Take up our quarrel with the foe:
To you from failing hands we throw
The torch; be yours to hold it high.
If ye break faith with us who die
We shall not sleep, though poppies grow
In Flanders fields.

Another poem that may hold more meaning to many Americans, certainly to those who support our veterans and active troops but oppose the war, is also a Great War poem, one that calls out the “lie” about wars:

Dulce Et Decorum Est

Wilfred Owen

Bent double, like old beggars under sacks,
Knock-kneed, coughing like hags, we cursed through sludge,
Till on the haunting flares we turned our backs
And towards our distant rest began to trudge.
Men marched asleep. Many had lost their boots
But limped on, blood-shod. All went lame; all blind;
Drunk with fatigue; deaf even to the hoots
Of disappointed shells that dropped behind.

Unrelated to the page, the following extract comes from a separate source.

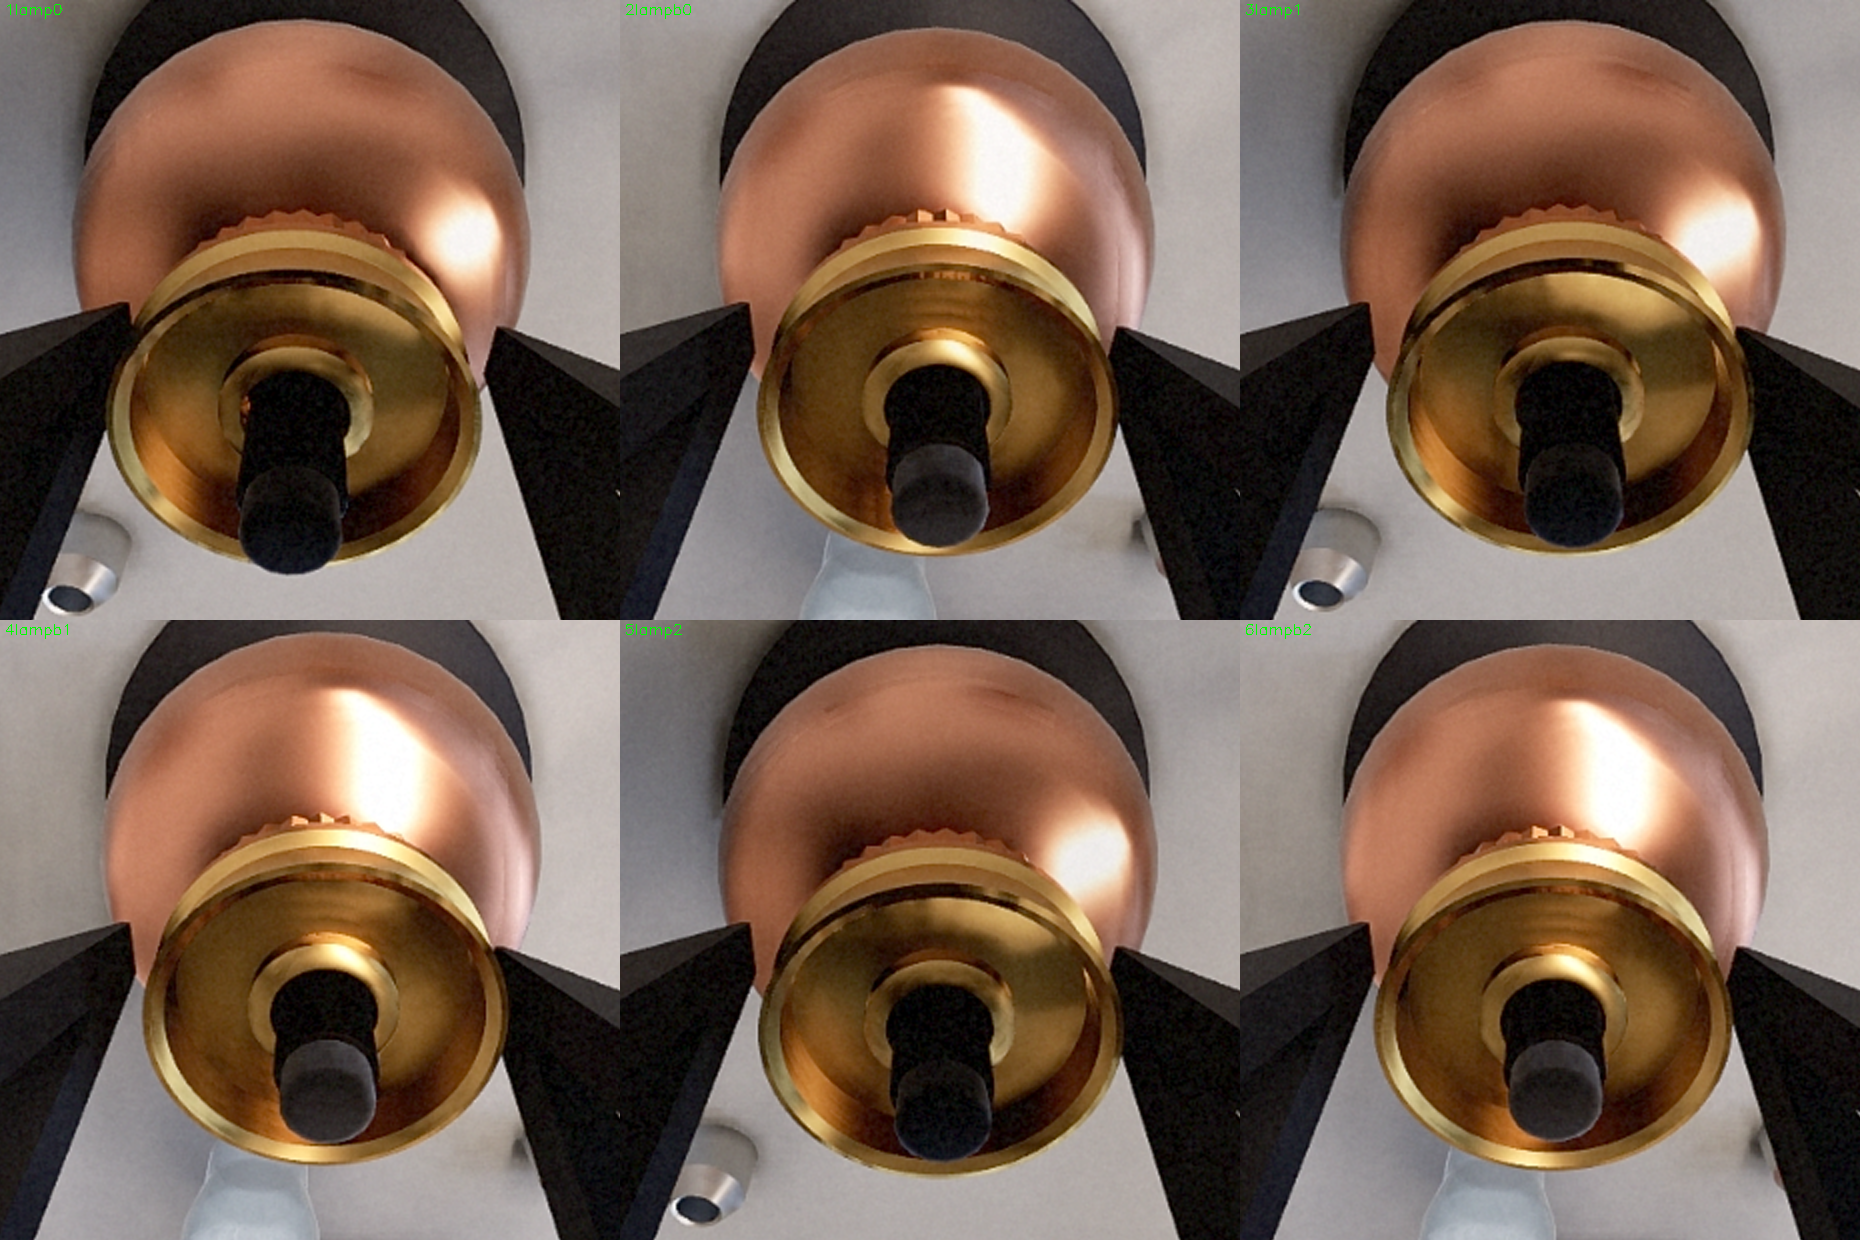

GAS! Gas! Quick, boys!– An ecstasy of fumbling,
Fitting the clumsy helmets just in time;
But someone still was yelling out and stumbling
And floundering like a man in fire or lime.–
Dim, through the misty panes and thick green light
As under a green sea, I saw him drowning.

In all my dreams, before my helpless sight,
He plunges at me, guttering, choking, drowning.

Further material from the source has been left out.